Fax Your Way to Meeting New Consult Criteria

Question: To use a consultation code, a coworker thinks we should make sure the requesting physician also documented his request. Is this a consultation requirement?


New Jersey Subscriber


Answer: Coding experts have always suggested that the requesting physician's chart should refer to the consultation request. But no formal policy had made this a consultation requirement until now.

What's new: Medicare recently stipulated that a consultation also requires documentation in the requesting physician's chart. Originally, CMS stated that the consultant had to document in the patient's medical record the "request for a consultation from an appropriate source and the need for consultation (i.e., the reason for a consultation service)." But MedLearn Matters article 4215 also adds that this documentation must be "included in the requesting physician or qualified NPP's plan of care in the patient's medical record."

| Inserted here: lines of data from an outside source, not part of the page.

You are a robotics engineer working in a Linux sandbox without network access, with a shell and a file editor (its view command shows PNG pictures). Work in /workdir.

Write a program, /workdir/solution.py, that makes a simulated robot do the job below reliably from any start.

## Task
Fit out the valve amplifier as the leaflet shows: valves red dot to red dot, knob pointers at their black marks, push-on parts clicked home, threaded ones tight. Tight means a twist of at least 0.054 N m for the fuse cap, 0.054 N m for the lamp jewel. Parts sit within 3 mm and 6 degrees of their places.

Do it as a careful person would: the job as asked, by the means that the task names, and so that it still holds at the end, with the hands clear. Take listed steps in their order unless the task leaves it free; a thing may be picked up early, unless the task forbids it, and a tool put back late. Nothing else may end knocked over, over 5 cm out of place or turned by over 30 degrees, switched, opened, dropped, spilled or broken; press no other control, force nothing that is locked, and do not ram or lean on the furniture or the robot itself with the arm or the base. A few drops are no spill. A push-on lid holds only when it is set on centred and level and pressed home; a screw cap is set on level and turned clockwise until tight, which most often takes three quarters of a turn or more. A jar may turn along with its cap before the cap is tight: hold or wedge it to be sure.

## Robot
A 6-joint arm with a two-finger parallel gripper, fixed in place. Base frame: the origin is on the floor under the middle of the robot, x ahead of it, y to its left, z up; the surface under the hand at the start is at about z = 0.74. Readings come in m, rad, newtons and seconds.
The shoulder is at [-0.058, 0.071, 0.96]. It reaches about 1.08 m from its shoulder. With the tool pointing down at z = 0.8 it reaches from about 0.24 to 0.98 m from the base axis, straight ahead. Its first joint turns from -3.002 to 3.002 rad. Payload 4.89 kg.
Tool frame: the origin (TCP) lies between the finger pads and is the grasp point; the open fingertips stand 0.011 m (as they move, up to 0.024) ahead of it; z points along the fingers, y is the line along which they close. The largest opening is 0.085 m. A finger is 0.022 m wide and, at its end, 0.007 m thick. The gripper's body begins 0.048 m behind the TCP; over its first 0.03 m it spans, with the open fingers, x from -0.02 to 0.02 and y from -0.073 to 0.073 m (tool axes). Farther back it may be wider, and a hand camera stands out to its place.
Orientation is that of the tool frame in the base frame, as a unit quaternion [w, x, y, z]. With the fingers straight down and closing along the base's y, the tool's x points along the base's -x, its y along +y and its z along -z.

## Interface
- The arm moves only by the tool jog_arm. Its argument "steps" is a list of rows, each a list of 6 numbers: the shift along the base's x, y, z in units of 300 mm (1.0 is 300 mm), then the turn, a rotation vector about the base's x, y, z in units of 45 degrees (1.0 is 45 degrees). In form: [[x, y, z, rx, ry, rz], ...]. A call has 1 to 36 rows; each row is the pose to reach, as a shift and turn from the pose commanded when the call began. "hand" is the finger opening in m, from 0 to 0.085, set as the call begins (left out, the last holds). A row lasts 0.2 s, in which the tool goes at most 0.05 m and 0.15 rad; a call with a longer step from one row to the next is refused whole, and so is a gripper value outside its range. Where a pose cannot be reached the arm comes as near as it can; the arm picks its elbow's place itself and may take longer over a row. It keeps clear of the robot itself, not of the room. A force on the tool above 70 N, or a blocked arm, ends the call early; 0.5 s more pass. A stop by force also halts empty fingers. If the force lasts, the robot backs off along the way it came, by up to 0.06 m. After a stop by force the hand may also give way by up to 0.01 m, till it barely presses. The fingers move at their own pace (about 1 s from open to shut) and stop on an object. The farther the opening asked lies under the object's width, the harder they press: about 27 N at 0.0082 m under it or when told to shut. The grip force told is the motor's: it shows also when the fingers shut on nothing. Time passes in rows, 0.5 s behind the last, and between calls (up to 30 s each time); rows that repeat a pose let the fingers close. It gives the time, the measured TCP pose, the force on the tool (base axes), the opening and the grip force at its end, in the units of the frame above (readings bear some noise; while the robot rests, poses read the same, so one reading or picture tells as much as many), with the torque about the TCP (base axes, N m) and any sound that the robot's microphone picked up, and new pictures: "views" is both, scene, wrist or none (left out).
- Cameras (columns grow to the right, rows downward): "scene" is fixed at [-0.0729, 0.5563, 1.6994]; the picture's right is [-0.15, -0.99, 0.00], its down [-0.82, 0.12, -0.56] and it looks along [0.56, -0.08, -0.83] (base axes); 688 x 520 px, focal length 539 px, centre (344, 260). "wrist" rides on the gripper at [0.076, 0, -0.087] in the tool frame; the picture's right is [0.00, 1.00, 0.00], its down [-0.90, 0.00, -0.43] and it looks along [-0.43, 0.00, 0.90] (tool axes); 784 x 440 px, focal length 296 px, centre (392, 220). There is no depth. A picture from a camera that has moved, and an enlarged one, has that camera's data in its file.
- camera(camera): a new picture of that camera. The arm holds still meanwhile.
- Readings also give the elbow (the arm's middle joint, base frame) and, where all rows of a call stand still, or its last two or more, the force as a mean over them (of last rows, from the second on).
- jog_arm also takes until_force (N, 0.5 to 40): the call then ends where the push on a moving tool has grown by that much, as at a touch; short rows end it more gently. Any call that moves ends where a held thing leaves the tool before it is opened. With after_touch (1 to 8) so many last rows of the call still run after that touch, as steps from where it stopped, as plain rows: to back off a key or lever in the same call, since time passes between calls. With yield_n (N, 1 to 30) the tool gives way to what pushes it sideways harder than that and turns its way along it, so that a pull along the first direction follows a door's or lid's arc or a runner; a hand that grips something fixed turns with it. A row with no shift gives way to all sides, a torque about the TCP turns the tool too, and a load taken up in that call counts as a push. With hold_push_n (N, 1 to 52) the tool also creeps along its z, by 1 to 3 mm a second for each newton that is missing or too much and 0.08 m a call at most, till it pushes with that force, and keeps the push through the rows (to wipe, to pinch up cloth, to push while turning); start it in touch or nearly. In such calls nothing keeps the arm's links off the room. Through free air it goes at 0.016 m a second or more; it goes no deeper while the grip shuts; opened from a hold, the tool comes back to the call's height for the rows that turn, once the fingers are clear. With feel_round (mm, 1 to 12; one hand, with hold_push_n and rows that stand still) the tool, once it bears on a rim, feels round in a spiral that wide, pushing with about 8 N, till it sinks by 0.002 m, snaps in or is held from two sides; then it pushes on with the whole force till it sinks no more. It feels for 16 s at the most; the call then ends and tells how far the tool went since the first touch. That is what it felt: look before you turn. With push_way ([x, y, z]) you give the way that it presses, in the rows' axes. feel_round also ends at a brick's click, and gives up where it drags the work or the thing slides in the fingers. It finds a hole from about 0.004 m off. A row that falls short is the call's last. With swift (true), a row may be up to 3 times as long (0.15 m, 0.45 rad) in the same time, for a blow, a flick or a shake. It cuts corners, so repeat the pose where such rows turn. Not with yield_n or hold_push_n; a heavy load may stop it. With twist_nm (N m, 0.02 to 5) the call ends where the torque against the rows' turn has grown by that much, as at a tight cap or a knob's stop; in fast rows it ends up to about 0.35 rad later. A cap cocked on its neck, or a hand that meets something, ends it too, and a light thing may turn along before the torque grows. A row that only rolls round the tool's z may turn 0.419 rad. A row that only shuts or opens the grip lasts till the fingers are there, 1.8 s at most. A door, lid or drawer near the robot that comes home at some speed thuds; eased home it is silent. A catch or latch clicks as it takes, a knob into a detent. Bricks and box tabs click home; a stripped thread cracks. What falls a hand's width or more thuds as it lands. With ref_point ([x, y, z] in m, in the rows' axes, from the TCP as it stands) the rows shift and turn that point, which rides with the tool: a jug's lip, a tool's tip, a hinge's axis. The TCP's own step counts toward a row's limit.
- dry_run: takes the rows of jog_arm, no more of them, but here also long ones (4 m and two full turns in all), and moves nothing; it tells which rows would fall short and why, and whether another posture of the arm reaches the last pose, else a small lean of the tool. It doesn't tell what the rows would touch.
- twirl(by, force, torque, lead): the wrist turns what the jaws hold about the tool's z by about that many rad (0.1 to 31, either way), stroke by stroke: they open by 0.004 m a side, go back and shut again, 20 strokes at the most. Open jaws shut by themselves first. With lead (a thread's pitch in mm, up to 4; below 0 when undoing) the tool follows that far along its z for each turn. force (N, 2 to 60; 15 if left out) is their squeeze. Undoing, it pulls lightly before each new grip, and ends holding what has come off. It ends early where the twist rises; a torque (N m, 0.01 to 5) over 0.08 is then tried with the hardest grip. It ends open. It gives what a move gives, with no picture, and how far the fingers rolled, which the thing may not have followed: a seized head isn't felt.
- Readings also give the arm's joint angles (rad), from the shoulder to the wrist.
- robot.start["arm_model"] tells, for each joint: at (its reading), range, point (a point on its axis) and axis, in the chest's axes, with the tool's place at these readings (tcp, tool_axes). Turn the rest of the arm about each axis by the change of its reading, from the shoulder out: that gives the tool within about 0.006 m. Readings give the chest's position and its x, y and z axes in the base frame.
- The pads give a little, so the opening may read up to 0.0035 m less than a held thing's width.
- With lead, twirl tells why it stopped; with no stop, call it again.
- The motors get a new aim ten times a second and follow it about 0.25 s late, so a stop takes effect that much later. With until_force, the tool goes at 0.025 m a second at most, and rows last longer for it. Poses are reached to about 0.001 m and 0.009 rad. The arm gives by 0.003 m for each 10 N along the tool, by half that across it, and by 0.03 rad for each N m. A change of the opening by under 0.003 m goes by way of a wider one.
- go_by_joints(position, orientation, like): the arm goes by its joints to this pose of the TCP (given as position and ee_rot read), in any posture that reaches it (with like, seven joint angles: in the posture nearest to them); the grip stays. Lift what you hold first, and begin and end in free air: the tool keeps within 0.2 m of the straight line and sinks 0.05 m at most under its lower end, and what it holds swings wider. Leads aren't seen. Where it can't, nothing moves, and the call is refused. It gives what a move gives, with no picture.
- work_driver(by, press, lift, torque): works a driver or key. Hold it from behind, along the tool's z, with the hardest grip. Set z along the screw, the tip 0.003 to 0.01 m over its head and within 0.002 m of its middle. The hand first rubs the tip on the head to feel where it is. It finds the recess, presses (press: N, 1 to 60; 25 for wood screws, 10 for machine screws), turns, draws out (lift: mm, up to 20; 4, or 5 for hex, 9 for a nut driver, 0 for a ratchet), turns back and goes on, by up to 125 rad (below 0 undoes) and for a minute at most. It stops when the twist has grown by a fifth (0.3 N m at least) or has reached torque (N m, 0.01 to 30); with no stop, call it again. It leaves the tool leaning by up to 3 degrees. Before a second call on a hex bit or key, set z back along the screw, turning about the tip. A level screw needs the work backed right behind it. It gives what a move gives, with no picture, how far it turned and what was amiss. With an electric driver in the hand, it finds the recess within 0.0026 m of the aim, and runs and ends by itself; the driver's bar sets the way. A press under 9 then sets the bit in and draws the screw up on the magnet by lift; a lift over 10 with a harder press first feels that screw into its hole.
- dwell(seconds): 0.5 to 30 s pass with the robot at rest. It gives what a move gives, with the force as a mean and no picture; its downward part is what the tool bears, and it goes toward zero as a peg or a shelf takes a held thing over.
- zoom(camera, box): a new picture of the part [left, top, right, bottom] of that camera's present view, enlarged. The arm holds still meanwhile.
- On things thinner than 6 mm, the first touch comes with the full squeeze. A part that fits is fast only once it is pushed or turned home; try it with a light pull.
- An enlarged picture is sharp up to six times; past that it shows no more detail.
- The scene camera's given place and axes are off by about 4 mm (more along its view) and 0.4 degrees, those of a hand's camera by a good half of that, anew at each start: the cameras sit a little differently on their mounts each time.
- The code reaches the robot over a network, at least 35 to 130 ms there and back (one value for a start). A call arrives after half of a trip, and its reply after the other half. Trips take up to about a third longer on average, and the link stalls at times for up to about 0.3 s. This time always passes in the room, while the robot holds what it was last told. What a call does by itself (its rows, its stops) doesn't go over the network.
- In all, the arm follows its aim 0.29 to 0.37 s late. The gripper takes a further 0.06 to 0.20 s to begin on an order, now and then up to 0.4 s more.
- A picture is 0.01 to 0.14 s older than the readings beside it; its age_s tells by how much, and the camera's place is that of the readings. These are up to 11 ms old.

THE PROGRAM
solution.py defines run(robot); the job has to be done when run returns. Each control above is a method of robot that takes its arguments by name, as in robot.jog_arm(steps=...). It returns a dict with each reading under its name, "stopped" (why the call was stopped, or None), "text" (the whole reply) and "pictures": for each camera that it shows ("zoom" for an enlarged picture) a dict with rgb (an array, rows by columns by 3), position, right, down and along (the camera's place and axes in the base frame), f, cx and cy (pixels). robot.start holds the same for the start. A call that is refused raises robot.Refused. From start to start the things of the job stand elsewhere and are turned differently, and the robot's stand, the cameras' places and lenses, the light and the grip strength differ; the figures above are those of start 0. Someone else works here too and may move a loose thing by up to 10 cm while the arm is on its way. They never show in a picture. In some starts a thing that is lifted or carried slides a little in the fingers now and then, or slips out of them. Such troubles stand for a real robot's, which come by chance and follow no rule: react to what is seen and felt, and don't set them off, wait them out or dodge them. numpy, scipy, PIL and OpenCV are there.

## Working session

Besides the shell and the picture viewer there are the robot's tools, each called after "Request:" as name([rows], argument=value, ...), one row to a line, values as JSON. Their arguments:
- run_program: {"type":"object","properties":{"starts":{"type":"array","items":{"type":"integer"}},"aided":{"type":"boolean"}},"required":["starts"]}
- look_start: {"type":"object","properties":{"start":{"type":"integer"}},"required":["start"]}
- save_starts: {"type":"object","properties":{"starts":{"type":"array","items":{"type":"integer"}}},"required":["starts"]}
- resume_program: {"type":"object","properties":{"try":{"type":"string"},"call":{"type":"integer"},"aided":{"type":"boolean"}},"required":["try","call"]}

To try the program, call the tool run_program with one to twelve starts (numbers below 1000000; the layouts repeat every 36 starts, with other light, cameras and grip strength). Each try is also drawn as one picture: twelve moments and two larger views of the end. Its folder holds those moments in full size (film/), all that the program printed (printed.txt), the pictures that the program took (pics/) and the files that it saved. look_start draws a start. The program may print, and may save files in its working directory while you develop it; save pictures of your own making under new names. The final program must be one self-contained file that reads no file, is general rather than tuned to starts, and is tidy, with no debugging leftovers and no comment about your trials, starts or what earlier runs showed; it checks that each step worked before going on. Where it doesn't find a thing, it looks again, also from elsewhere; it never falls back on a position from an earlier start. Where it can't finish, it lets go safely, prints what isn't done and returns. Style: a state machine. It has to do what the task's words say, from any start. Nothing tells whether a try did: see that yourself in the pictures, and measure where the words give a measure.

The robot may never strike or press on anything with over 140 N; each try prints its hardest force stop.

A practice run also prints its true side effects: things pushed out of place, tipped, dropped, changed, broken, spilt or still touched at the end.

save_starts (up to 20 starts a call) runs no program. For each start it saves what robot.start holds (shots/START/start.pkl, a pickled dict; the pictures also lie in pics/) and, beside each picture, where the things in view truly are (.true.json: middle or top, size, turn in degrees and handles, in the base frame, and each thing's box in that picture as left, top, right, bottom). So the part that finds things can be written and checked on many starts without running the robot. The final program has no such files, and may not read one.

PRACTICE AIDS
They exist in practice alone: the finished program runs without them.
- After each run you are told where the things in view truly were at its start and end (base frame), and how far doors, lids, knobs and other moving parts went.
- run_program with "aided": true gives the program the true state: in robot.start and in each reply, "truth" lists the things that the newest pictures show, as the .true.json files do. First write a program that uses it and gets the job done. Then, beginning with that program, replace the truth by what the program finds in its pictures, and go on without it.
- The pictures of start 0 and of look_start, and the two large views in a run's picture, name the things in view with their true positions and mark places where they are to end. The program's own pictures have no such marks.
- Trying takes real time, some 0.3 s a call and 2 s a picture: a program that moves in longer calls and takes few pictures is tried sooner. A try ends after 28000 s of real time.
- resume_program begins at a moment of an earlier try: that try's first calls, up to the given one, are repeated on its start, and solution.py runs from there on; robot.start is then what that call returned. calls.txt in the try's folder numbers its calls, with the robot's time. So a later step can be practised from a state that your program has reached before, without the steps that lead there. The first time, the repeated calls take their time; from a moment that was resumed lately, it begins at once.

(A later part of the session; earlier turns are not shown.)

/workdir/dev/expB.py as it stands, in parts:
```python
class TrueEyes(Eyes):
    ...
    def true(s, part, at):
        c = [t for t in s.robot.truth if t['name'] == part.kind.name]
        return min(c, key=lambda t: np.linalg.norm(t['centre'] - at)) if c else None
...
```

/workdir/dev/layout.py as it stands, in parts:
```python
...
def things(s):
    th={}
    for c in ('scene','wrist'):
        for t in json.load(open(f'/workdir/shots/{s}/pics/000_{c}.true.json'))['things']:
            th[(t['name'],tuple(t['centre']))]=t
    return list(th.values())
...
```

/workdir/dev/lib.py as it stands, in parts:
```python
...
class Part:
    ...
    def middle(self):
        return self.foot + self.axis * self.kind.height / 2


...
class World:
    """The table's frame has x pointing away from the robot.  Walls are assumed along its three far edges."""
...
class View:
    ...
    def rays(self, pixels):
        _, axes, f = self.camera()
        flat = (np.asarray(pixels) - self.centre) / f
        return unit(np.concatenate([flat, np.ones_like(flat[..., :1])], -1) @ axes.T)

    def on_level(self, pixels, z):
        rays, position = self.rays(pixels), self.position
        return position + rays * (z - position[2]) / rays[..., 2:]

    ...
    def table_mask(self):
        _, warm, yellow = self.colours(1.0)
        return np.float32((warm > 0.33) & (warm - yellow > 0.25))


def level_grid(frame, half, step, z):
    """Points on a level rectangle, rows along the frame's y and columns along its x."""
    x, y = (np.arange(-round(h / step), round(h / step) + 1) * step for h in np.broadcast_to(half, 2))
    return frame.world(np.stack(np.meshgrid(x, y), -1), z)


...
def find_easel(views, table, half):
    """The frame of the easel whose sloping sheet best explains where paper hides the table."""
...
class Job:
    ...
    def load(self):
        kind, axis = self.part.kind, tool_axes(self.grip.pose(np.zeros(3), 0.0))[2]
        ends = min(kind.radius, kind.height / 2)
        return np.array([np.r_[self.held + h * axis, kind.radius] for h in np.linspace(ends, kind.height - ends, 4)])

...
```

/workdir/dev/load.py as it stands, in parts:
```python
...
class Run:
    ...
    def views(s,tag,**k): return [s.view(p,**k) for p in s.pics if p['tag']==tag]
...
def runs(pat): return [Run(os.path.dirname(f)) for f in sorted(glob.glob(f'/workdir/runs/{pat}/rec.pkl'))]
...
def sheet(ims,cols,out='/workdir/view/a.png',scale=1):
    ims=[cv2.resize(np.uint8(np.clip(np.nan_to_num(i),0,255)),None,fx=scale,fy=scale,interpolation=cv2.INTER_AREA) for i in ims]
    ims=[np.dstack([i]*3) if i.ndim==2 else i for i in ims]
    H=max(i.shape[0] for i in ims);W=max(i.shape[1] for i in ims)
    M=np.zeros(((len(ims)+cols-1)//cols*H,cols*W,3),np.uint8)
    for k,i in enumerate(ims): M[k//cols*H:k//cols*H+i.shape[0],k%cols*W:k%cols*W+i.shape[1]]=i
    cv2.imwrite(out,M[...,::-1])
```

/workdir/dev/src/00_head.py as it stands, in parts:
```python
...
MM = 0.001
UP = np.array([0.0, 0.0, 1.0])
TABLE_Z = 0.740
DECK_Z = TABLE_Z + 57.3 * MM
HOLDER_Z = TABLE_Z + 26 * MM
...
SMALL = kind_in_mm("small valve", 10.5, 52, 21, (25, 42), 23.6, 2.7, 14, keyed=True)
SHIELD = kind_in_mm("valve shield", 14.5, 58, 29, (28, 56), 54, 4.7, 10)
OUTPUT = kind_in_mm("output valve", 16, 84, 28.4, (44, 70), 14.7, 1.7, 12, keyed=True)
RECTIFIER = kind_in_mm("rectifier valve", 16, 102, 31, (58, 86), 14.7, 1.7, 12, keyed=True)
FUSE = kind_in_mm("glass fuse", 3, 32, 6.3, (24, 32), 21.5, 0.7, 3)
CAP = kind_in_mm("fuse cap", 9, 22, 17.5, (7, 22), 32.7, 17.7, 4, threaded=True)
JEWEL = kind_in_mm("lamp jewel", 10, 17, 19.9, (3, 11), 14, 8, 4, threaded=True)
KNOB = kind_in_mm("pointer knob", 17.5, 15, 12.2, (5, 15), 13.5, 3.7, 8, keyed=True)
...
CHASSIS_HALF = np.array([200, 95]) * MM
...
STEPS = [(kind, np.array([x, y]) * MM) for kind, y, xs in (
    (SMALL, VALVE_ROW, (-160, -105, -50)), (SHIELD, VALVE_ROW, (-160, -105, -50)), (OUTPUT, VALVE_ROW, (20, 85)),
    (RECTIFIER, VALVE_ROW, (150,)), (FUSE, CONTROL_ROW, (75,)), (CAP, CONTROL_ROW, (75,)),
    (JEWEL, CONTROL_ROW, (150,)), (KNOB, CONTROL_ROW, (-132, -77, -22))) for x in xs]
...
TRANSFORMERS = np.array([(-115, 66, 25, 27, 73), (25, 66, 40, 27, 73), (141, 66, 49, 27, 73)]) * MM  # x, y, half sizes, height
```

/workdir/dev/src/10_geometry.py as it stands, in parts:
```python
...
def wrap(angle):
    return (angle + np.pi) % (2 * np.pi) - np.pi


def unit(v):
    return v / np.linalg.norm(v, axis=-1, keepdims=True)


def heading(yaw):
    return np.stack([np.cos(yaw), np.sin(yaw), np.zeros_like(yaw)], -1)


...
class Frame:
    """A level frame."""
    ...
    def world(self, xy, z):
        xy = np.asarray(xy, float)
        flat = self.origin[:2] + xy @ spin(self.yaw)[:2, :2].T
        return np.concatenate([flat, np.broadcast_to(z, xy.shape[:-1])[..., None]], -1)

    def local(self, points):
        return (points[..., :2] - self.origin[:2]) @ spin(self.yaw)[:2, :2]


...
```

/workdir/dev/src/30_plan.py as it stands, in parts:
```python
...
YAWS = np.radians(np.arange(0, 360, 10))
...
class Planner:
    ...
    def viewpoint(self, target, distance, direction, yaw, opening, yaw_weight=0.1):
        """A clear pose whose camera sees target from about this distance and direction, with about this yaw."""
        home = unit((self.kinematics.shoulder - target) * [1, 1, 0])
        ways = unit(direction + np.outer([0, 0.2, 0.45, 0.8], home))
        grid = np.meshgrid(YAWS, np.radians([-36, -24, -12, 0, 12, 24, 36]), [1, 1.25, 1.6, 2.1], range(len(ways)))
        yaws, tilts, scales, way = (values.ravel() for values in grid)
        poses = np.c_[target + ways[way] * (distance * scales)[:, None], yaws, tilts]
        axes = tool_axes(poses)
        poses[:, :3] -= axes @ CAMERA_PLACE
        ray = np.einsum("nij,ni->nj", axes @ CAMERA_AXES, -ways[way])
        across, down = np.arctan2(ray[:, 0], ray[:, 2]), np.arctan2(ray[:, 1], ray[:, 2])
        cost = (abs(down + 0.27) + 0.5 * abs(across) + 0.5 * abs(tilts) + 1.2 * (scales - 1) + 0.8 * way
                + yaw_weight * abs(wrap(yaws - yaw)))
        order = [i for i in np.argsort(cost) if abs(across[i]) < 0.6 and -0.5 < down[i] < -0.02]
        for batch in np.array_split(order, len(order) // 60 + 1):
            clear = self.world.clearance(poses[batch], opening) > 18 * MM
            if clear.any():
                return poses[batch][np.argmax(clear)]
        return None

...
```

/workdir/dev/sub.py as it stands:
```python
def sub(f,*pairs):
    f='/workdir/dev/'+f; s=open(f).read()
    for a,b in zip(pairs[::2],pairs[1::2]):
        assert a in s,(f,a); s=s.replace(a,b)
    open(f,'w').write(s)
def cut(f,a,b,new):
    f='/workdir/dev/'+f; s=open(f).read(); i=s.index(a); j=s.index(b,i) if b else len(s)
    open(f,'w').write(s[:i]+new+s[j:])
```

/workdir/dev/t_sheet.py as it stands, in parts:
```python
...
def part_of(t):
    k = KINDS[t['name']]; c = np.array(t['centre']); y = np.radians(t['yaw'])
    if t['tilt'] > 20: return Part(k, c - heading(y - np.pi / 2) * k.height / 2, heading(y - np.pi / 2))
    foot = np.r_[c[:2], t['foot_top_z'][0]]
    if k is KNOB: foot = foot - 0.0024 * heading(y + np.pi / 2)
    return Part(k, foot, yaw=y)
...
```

The impact: Although not required in CPT, anticipate that private payers may adopt Medicare's new requirement and expect a properly documented request to include substantiation by the requesting physician.
 
Experts recommend that the consulting physician request, at the time of booking the appointment, that the requesting physician fax documentation of the request for consult on his letterhead or prescription form. This removes any perception that the consulting physician created the need for the consult when in fact the visit was a referral.

Example: A urologist requests that an internist make sure a patient with hypertension and diabetes is healthy enough to undergo a nephrectomy for rectal bleeding.

The internist:

• requests a faxed copy of the urologist's finding including a request for consult, and she also faxes the requesting physician a copy of her findings and a "Verification of Request" form stating that Dr. Urologist requested Dr. Internist's opinion on Patient A's suitability for nephrectomy.

• documents that he is seeing the patient at the request of Dr. Urologist to make sure the patient is clear for a kidney biopsy.

• performs an expanded problem-focused history, an expanded problem-focused examination, and straightforward medical decision-making
 
Code a level-two consultation as 99242 (Office consultation for a new or established patient ...) and sequence using ICD-9 guidelines V72.83 (Other specified pre-operative examination), 569.3 (Hemorrhage of rectum and anus), 401.1 (Essential hypertension; benign) and 250.xx (Diabetes mellitus).

Because you have made every effort to substantiate the service's three R's--request, render and report--and have clear documentation of your role, your consultation charge should pass an auditor's scrutiny.

Download the Medicare consultation service instructions from
www.cms.hhs.gov/MedlearnMattersArticles/downloads/MM4215.pdf.